Wenn man sich der Abgrenzungsfrage hingegen von der druckgeräterechtlichen Seite annähert, ergibt sich ein abweichendes Bild: Gemäß Art. 1 Abs. 3.6 Richtlinie 97/23/EG sollen Geräte, die nach Art. 9 Richtlinie 97/23/EG höchstens unter die Kategorie I fielen und die von der Richtlinie 89/392/EWG, das ist eine Vorgängerrichtlinie zur EG-Maschinenrichtlinie 2006/42/EG, erfasst werden, nicht unter das europäische Druckgeräterecht fallen. Diese Geräte sollen mithin allein am Maßstab des europäischen Maschinenrechts zu messen sein.

Vor dem geschilderten Hintergrund existieren somit im Ergebnis unvereinbare Vorgaben zur Bestimmung des Verhältnisses der Richtlinien 2006/42/EG und 97/23/EG. In der Praxis behilft man sich mit dem schon erwähnten Leitfaden für die Anwendung der Maschinenrichtlinie 2006/42/EG. Darin wird die druckgeräterechtliche Lösung bevorzugt: Druckgeräte, die nicht höher als in Kategorie I eingestuft sind und in Maschinen eingebaut werden, die in den Anwendungsbereich der EG-Maschinenrichtlinie fallen, sind und bleiben danach aus dem Anwendungsbereich der Richtlinie 97/23/EG herausgenommen. Art. 3 Richtlinie 2006/42/EG findet mithin insoweit keine Anwendung. Diese Abgrenzungsformel gilt im Übrigen auch für solche Druckgeräte der Kategorie I, die einzeln in Verkehr gebracht werden, wenn sie dazu bestimmt sind, zum Teil einer Maschine zu werden.
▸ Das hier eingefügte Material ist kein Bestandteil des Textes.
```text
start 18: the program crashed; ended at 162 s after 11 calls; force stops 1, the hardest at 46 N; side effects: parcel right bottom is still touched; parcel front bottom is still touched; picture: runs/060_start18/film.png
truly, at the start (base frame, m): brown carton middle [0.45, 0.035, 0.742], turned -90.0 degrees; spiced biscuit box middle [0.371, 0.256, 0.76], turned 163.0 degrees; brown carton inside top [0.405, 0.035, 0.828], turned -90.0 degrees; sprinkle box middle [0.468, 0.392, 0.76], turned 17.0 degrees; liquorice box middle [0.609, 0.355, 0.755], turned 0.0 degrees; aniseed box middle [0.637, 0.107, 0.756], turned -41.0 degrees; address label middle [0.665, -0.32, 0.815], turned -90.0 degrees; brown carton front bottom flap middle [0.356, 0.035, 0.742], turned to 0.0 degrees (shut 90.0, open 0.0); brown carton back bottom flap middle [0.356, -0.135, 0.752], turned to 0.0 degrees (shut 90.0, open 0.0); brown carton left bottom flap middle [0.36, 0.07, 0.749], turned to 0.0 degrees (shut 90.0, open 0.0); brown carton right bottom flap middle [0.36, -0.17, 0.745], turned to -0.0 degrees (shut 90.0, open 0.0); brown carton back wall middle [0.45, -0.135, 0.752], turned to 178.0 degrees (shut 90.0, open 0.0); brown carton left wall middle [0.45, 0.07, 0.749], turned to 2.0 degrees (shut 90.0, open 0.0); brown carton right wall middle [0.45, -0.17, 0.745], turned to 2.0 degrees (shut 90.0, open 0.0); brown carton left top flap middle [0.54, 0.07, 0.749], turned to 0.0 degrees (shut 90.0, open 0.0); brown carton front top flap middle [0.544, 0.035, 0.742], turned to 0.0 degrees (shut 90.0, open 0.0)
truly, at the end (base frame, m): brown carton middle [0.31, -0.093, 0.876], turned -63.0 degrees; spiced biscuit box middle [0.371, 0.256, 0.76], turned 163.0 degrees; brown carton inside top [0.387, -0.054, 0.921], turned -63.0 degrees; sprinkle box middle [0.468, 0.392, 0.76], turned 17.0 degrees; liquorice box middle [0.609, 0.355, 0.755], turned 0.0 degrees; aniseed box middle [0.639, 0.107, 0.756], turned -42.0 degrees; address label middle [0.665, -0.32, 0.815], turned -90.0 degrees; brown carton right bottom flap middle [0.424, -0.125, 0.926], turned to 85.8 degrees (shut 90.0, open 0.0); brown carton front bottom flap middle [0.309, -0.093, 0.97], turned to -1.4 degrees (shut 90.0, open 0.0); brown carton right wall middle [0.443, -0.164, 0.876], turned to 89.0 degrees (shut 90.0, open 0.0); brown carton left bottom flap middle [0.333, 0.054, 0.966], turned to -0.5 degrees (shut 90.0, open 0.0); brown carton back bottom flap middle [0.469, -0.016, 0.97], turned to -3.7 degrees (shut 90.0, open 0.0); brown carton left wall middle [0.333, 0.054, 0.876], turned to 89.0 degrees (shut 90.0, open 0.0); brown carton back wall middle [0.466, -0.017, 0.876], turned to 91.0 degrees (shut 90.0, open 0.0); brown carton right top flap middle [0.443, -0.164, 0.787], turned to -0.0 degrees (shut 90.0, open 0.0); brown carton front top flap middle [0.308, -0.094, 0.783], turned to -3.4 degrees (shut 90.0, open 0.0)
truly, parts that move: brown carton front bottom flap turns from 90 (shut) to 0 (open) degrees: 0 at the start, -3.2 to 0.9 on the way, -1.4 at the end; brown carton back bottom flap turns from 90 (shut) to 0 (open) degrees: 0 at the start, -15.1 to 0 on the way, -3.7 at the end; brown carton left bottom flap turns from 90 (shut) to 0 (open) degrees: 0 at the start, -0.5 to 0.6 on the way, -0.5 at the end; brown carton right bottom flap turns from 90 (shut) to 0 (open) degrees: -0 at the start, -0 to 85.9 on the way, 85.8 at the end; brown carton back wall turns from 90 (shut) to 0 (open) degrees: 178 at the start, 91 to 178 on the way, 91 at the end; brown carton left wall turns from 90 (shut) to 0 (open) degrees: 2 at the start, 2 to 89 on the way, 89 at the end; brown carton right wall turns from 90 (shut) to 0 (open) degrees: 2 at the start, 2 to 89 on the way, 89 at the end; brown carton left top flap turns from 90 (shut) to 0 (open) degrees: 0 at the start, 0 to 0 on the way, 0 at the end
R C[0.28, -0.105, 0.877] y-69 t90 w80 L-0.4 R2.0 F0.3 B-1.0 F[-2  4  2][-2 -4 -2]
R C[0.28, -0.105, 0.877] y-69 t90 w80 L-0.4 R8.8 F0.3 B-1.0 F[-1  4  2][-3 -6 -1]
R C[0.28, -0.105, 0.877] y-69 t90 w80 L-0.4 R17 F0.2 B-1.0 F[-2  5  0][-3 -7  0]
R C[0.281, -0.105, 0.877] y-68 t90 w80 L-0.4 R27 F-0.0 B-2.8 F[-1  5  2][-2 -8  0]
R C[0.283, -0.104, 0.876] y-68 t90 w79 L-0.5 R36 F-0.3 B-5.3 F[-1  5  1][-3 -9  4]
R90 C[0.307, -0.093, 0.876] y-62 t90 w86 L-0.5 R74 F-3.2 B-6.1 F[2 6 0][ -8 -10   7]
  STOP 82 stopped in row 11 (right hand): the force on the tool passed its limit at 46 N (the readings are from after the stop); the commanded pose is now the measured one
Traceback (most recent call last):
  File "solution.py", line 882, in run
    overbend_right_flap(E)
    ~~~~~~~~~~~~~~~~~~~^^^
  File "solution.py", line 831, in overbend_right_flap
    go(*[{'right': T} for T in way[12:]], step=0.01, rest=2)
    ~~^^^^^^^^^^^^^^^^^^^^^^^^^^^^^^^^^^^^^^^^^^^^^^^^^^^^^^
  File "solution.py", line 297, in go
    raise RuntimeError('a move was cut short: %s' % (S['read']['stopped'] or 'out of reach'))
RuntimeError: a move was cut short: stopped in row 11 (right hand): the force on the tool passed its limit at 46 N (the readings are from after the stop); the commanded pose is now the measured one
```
Bei Druckgeräten der Kategorien II-IV kommt es dementsprechend zur parallelen Anwendbarkeit der Richtlinien 97/23/EG und 2006/42/EG.

 3.6.7 Europäisches und deutsches Maschinenrecht – Seite 26 – 01.09.2015<<>>

Das Verhältnis zur EMV-Richtlinie

In Bezug auf die EG-Maschinenrichtlinie 2006/42/EG gilt die EMV-Richtlinie nach Ansicht der Europäischen Kommission im Leitfaden für die Anwendung der EG-Maschinenrichtlinie 2006/42/EG für solche Maschinen im Sinne des Art. 2 S. 1, 2 lit. a) Richtlinie 2006/42/EG, die elektrische oder elektronische Bauteile enthalten, die elektromagnetische Störungen verursachen oder davon betroffen sein können. Insgesamt regelt die Richtlinie 2004/108/EG den Aspekt der elektromagnetischen Verträglichkeit im Zusammenhang mit der Funktion von Maschinen.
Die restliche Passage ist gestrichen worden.